2. kesimpulan pada kasus II yaitu DIARE
a. Hasil dari konseling pada kasus II Diare
Berdasarkan hasil konseling pada pasien dengan penyakit diare yang
berinisial ‘YY’ penyebab penyakit pasien adalah berasal dari makanan
luar atau warung yang terkontaminnasi oleh vector dan kebiasaan
pasien yang tidak memperhatikan makanan yang dikomsumsi
sehingga dapat menyebabkan diare.
b.
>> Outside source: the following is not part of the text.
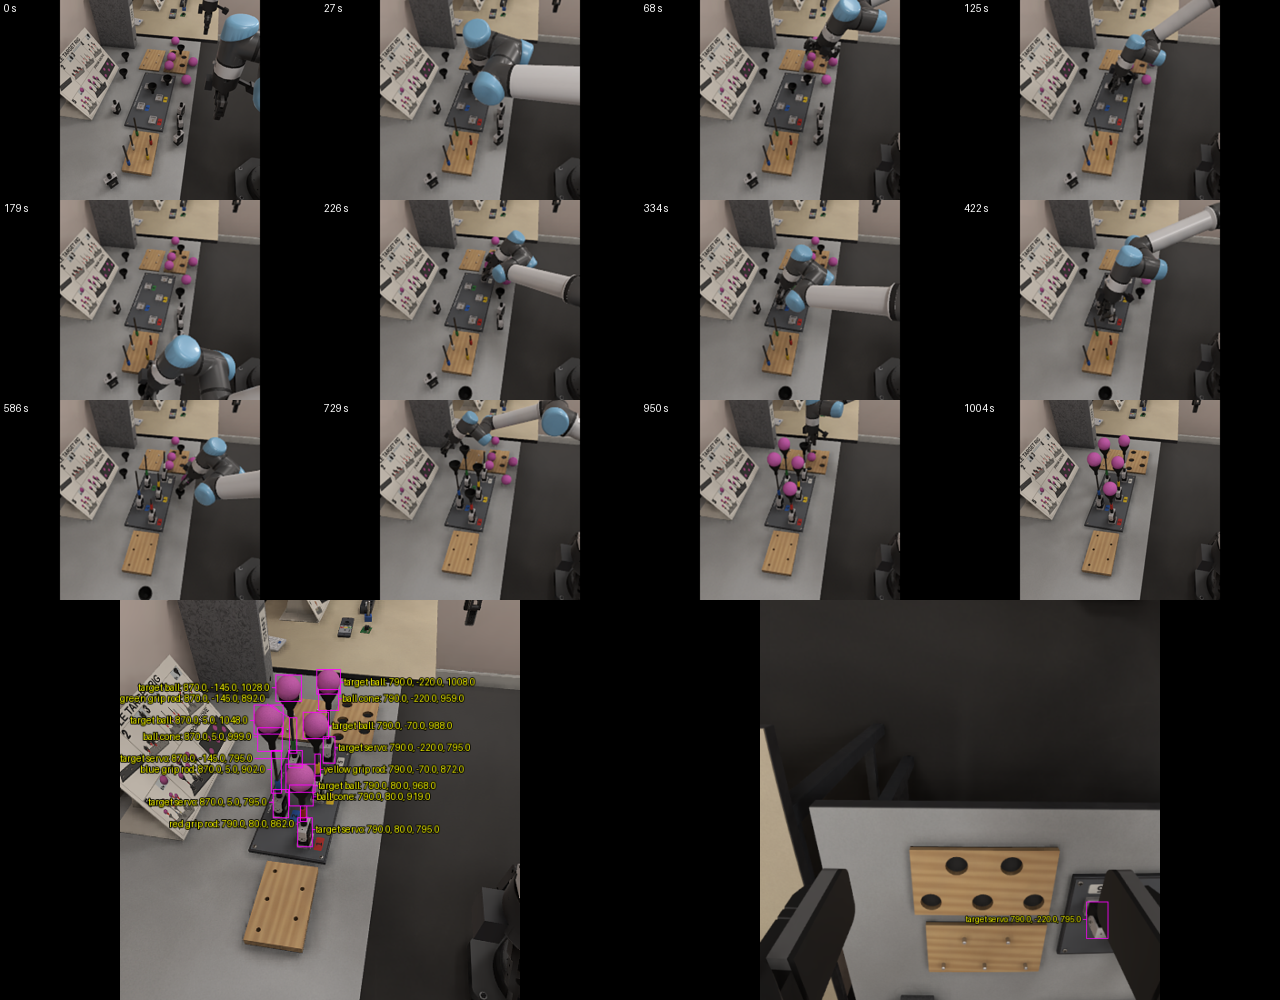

Inspeksi pada kasus II yaitu penyakit diare
Hasil inspeksi dapat dilihat bahwa kondisi rumah dalam
keadaan bersih. Pasien memiliki jamban yang memenuhi syarat.
Air yang digunakan untuk keperluan minum dan keperluan sehari
hari dalam kondisi bersih. Namun ditemukan bahwa penyebab
penyakit pasien adalah berasal dari makanan luar atau warung yang
terkontaminnasi oleh vector dan kebiasaan pasien yang tidak
memperhatikan makanan yang dikomsumsi sehingga dapat
menyebabkan diare. Dugaan tersebut diperkuat setelah melakukan
inspeksi di lapangan dimana informasi yang didapatkan pasien
mengkomssumsi makanaan yang tidak diolah sendiri.
c. Intervensi pada kasus II yaitu penyakit diare
Melakukan penyuluhan kepada keluarga dan pasien penderita
penyakit Diare agar mengkomsumsi makanan yang diolah sendiri
dengan memenuhi persyaratan kesehatan, serta menyarankan
pasien pada saat makan sebaiknya mencuci tangan terlebih dahulu.